Input target = new Input()
{
public void showMessage()
{
AllZone.Display.showMessage("Select
target tapped creature to destroy");
ButtonUtil.enableOnlyCancel();
}
public void selectButtonCancel() {stop();}
public void selectCard(Card c, PlayerZone zone)
{
if(!CardFactoryUtil.canTarget(card, c)){
AllZone.Display.showMessage(
"Cannot target this card (Shroud? Protection?).");
}
else if(c.isCreature() &&
zone.is(Constant.Zone.Play) && c.isTapped())
{
//tap ability
card.tap();

ability.setTargetCard(c);
AllZone.Stack.add(ability);
stop();
}
}//selectCard()
};//Input

card.addSpellAbility(ability);
ability.setDescription("tap: Destroy target
tapped creature.");
ability.setBeforePayMana(target);
}

3 comments:

nantuko84 said...

wagic code is elegant, but it uses another approach for AI that's why it is hard to compare

and about your code: I can suggest to create generic method or factory for such input, smth like
Input target = TargetInputFactory.getInput("Select
target tapped creature to destroy", new CardListFilter() { public boolean addCard(Card c) {
return c.isCreature() && c.isTapped() }});
as I can see it contains very common code that can be reused for great amount of cards.
e.g. Doom Blade will have:
Input target = TargetInputFactory.getInput("Select
target nonblack creature to destroy", new CardListFilter() { public boolean addCard(Card c) {
return c.isCreature() && !c.getColor().contains(Constant.Color.Black) }});

and one more: why do you tap Assasin in Input (class that is for targeting only)? Royal has Ability_Tap, shouldn't it be tapped somewhere inside engine as a cost?

nantuko84 said...

take into account, it's not a blame, just suggestion ;)

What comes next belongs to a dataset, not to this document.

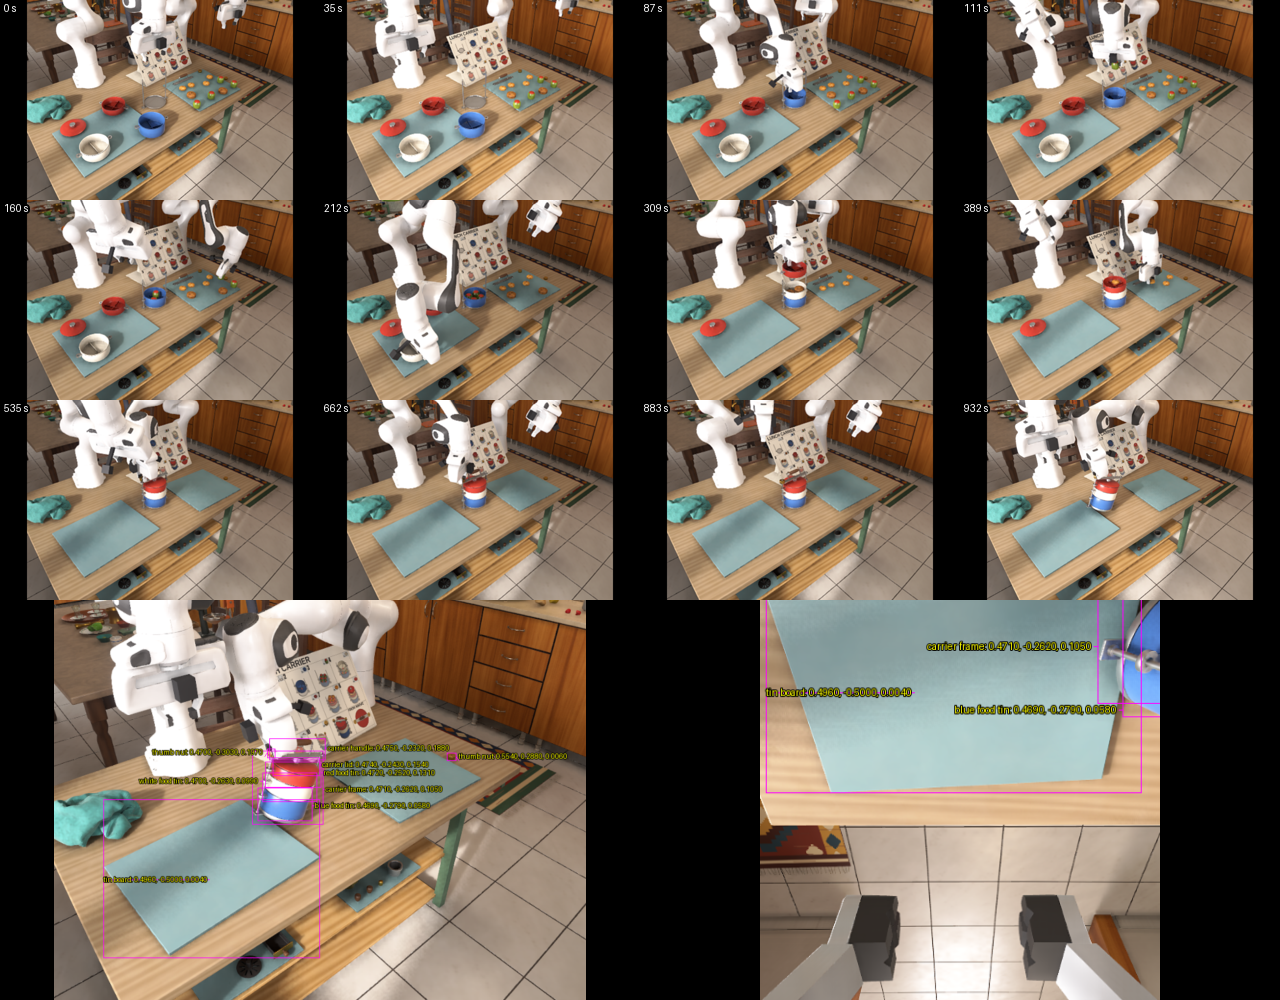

previously I proposed you to use target legality check on resolve, but then realized (thanks to Rob and DennisBergkamp) that it's much harder to you as you need always to keep in mind the AI hard coded in every card

p.s. please check ccgh, I've sent you PM there

Forge said...

Forge does intertwine AI code and card code.

Tap abilities are "hacked" and aren't handled very well. They work according to the rules but the code is ugly and could be refined (as well as the rules logic in general).